Gymnastics is based on a set of sound principles that can be applied to skills as basic as a roll back to candlestick and as advanced as the most amazing skills ever done. You may even see a few forward and backward rolls presented to gymnasts that will then be asked to do them to world class perfection. A little after that the same kids will be asked to use the same muscles, or parts of, to do some high intermediate skills.... and up.

The biggest drawback to going to the camp as you've described it is going back to your gym and realizing you gotta wait a few years to teach some of the stuff you saw those basics positions were used for.

Oh well, you can't win 'em all.
 
===
Just call the Head coach and ask for permission. But pick a gym that is a good distance from you, so you won't be trading gymnasts ever (50 miles +). And here is a side note,,, My rule is,, If a gym is nice enough to allow me to attend a workout, I will never accept a child from that program, unless the gym says YES PLEASE, (and in that case I probably won't take them because they are problems).. :) Hope that helps.
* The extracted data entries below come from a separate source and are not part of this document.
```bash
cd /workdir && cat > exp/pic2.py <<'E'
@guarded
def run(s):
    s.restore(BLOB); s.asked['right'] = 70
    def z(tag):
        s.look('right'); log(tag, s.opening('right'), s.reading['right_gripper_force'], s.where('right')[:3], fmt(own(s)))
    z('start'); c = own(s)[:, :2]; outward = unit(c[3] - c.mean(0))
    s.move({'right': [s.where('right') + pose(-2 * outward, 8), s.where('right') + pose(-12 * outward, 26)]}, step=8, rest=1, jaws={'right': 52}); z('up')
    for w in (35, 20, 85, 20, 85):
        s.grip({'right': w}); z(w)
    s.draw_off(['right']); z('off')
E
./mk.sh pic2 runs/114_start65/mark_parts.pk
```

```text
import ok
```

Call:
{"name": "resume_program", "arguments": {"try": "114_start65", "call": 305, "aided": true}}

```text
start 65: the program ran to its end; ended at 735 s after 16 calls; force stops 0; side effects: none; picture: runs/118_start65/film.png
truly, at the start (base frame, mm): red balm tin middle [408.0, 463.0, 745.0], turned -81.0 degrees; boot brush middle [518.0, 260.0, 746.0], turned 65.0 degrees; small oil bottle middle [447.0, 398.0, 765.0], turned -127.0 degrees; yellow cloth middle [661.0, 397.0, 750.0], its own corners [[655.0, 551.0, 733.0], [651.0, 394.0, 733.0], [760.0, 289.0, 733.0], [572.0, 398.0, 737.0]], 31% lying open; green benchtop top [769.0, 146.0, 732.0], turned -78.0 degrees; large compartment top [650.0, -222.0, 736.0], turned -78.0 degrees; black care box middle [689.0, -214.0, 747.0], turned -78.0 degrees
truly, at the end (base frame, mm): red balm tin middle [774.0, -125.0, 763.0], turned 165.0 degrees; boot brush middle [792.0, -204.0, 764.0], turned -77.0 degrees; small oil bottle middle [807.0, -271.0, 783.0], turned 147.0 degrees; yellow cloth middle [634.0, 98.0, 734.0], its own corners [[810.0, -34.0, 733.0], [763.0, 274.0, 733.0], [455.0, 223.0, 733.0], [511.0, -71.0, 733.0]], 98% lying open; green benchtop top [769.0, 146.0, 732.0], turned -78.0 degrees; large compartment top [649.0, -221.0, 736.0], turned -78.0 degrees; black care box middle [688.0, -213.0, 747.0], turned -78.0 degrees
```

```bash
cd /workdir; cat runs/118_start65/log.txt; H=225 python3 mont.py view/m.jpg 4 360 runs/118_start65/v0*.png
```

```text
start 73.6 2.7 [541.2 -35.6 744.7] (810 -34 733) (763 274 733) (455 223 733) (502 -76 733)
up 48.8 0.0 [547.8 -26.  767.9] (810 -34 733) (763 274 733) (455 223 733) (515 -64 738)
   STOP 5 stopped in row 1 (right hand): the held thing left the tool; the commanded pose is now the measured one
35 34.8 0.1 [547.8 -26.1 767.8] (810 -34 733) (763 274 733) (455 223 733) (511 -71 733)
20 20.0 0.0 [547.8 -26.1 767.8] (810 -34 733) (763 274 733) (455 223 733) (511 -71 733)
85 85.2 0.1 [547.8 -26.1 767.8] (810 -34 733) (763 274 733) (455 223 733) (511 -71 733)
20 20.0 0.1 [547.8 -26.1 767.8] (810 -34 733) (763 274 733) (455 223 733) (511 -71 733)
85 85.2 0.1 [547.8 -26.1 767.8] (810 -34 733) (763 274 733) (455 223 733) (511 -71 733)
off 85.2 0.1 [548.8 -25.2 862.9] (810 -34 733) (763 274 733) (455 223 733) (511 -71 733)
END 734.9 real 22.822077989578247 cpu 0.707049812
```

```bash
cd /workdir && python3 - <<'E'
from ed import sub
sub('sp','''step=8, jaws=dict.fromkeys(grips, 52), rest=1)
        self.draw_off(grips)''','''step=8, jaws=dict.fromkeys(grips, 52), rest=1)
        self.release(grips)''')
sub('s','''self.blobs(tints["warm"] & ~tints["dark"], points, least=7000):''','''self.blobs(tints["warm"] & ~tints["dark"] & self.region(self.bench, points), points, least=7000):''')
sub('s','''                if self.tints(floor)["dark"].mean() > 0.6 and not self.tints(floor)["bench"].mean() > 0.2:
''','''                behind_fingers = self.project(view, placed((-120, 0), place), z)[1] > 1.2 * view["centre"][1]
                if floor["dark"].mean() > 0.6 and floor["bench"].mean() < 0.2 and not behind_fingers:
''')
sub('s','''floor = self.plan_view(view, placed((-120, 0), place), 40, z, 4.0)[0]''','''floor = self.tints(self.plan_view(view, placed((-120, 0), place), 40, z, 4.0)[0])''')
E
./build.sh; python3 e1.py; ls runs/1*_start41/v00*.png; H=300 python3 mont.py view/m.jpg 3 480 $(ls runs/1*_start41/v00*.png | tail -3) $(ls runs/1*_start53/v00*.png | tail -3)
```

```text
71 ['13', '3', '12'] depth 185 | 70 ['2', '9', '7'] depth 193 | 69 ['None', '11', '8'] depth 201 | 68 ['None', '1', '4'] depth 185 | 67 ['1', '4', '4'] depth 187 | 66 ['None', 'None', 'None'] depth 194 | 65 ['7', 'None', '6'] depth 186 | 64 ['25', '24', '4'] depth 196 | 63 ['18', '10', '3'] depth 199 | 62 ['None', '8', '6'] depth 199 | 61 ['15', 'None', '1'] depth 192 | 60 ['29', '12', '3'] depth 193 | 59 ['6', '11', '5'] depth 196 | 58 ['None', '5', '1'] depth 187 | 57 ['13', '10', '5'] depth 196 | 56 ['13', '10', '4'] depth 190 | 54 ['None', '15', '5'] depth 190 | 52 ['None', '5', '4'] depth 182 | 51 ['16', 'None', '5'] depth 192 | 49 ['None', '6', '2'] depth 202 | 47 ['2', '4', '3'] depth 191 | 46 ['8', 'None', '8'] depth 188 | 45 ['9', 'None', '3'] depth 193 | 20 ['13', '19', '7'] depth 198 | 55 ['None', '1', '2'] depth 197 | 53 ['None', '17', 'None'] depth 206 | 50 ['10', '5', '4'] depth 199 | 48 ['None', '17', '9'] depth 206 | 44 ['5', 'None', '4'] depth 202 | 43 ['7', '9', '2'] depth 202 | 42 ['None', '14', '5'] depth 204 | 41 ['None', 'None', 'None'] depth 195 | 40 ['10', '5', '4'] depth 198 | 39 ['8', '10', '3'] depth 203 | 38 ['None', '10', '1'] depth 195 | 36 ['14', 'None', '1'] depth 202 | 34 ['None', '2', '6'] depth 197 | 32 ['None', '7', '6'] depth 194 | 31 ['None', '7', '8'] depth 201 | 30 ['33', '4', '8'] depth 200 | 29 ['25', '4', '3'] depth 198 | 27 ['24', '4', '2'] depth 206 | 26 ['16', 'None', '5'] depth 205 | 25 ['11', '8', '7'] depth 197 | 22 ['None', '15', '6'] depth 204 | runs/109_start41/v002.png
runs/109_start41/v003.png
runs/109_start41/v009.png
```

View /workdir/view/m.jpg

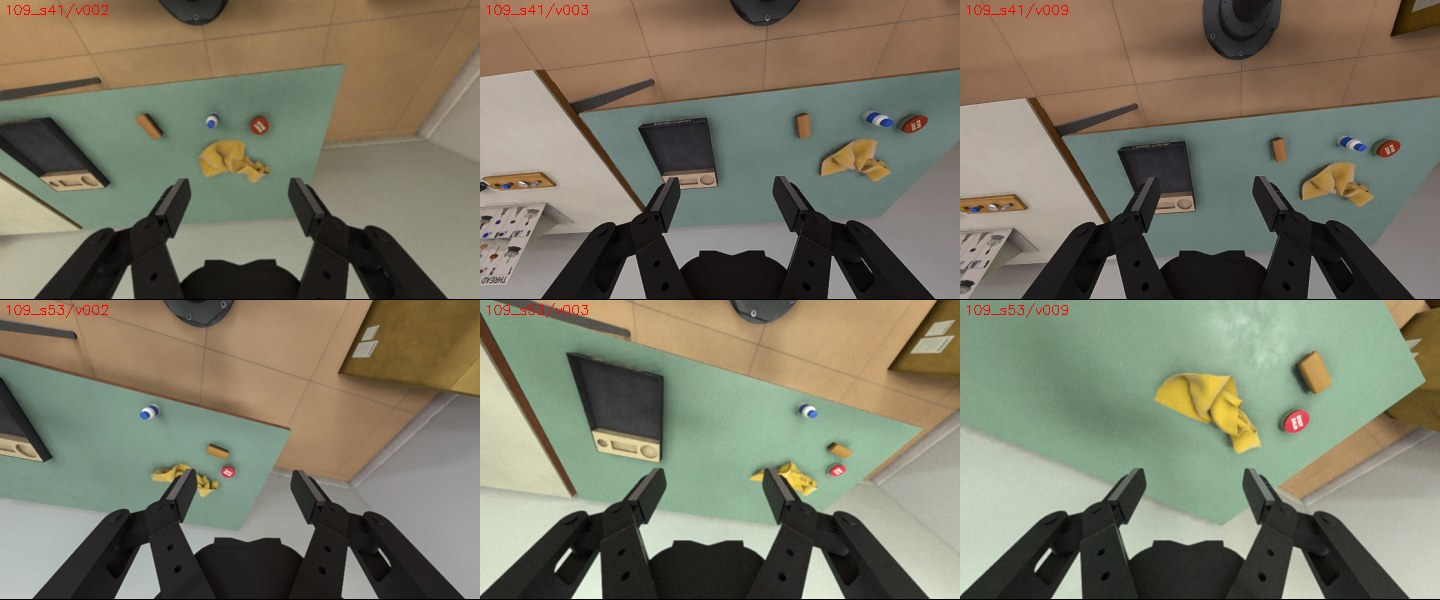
What about if you regularly compete against this gym because you live in the middle of nowhere, but their gym is 150 miles away? And they are a National Team Training Center that has turned out Olympians? Do you think it would be okay to ask? I have wanted to shadow their practices for a while but am too intimidated.
 
What about if you regularly compete against this gym because you live in the middle of nowhere, but their gym is 150 miles away? And they are a National Team Training Center that has turned out Olympians? Do you think it would be okay to ask? I have wanted to shadow their practices for a while but am too intimidated.
==
Of course. Just ask.
 
I knew a guy who walked into a top gym that regularly put kids onto the national team. He had no experience at all, but that wasn't a problem for the gym owner so he ended up shadowing for a number of months before being asked to stay at the gym in a coaching position. He ended up working with many kids who were quite far along in their efforts to make it to the top, including genuine olympic hopefuls.

That story took place decades ago and may not happen in the same time frame today, but the sentiment of teaching new people remains in many of us no matter how high a level we've coached.
 
What about if you regularly compete against this gym because you live in the middle of nowhere, but their gym is 150 miles away? And they are a National Team Training Center that has turned out Olympians? Do you think it would be okay to ask? I have wanted to shadow their practices for a while but am too intimidated.

Donna, Bill, John and Robin would welcome you with open arms. you want their number? :)
 
Ha:) not the gym I was mentioning! Are you saying Parkettes? I'd love to shadow them too, but they're quite a bit further away!
 
They also will do clinics btw. If you have a parents association or booster club since it's something only for team they may be able to budget the expense of bringing a coach as a clinician. Sometimes just as cheap as you traveling and staying there, PLUS the. The coach can work with/spot/explain directly with your students and create lessons and drills using the stuff available in your gym.